In der Tiefe des Wassers leuchtet ein reines Licht, nicht warm, nicht kalt.
Schwäne schwimmen aus dem Bild heraus, graziös und erhaben. Auf ihrem Gefieder liegt das warme Licht der Strassenlaternen, welche von der Brücke und den Strassen die Szene säumen.
Der Raum wird schlagartig erhellt, als hätte der Bühnenmeister den Regler hochgeschoben. Das Bild ist leuchtend weiss, die Grundierung, die ich liebevoll aus Marmormehl und Leim angerührt und auf den Baumwollstoff getragen hatte, strahlt voller Licht.

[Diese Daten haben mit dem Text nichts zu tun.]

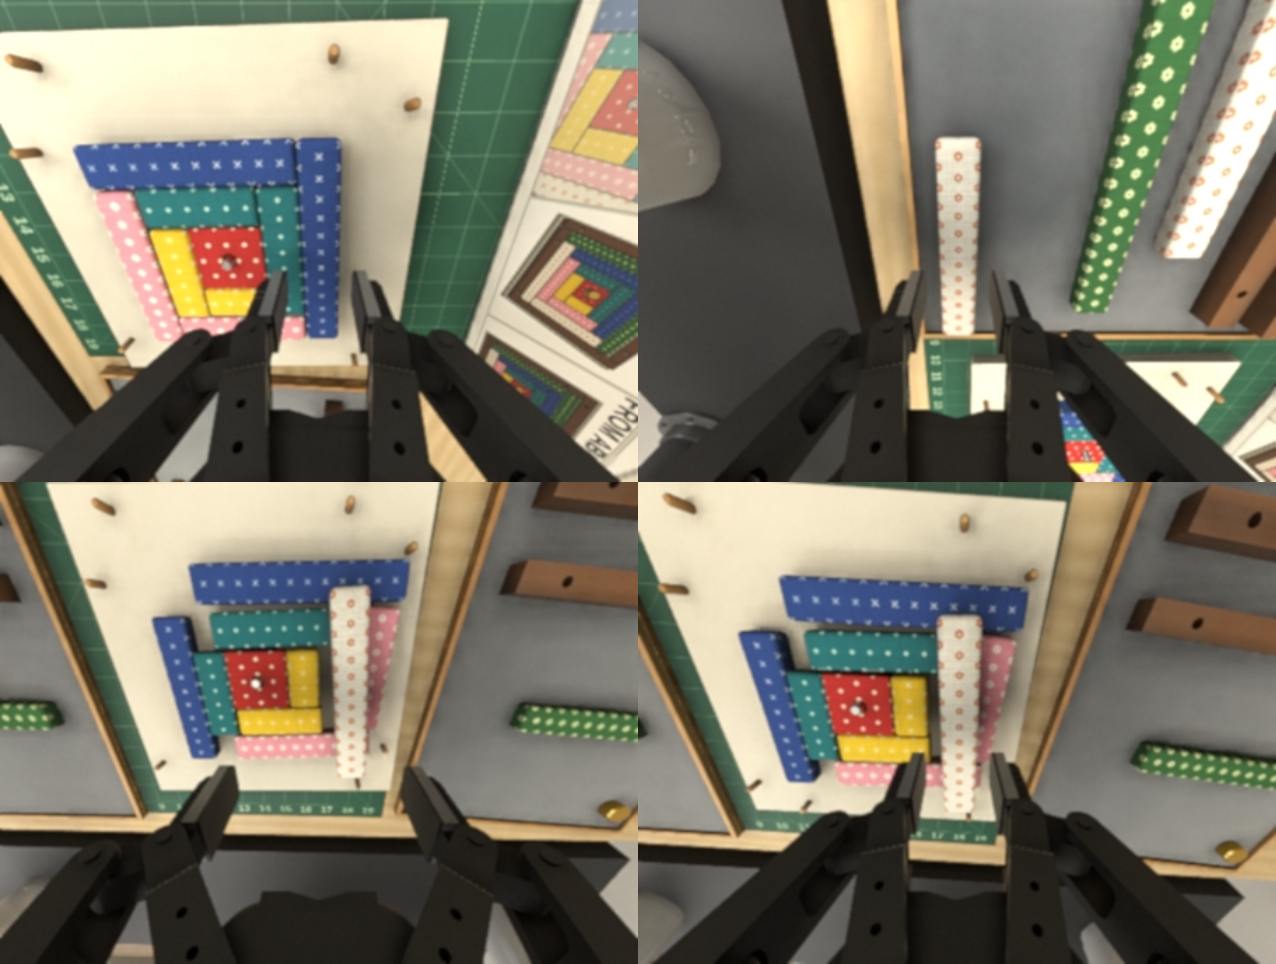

Das dünnste der Rohre oben unter der Decke ist gelb markiert, rutscht unverfroren zwischen den anderen Rohren in den Raum und biegt, noch bevor sie den Raum vollends eingenommen hat, rechts um die Ecke und verschwindet wieder im Gemäuer, durch das der Gaszähler zynisch vor sich hin hackt, als würde er sich bemühen, niemanden zu stören, bevor er im Heizungsraum im Brenner verschwindet. Leinöl liegt in der Luft. An der Wand lehnt ein bespannter Rahmen, grundiert mit einem Marmormehlgemisch; davor steht ein Holzwagen, darauf liegen Farbtuben, Pinsel, stehen Gläser, mit Wasser gefüllt, manchmal farbig, milchig trüb.
Durch das Fenster schien die Sonne, gerade in jenem Augenblick, wo die Schlucht zwischen den Häusern einen Strich aus Licht über die Fenster ziehen lässt, aber das ist gestern gewesen.
Ich weiss, irgendeinmal werde ich es schaffen und vorsichtiger sein, das Licht verwehren, und dann wird es bleiben, in seiner ganzen Pracht in alle Ewigkeit.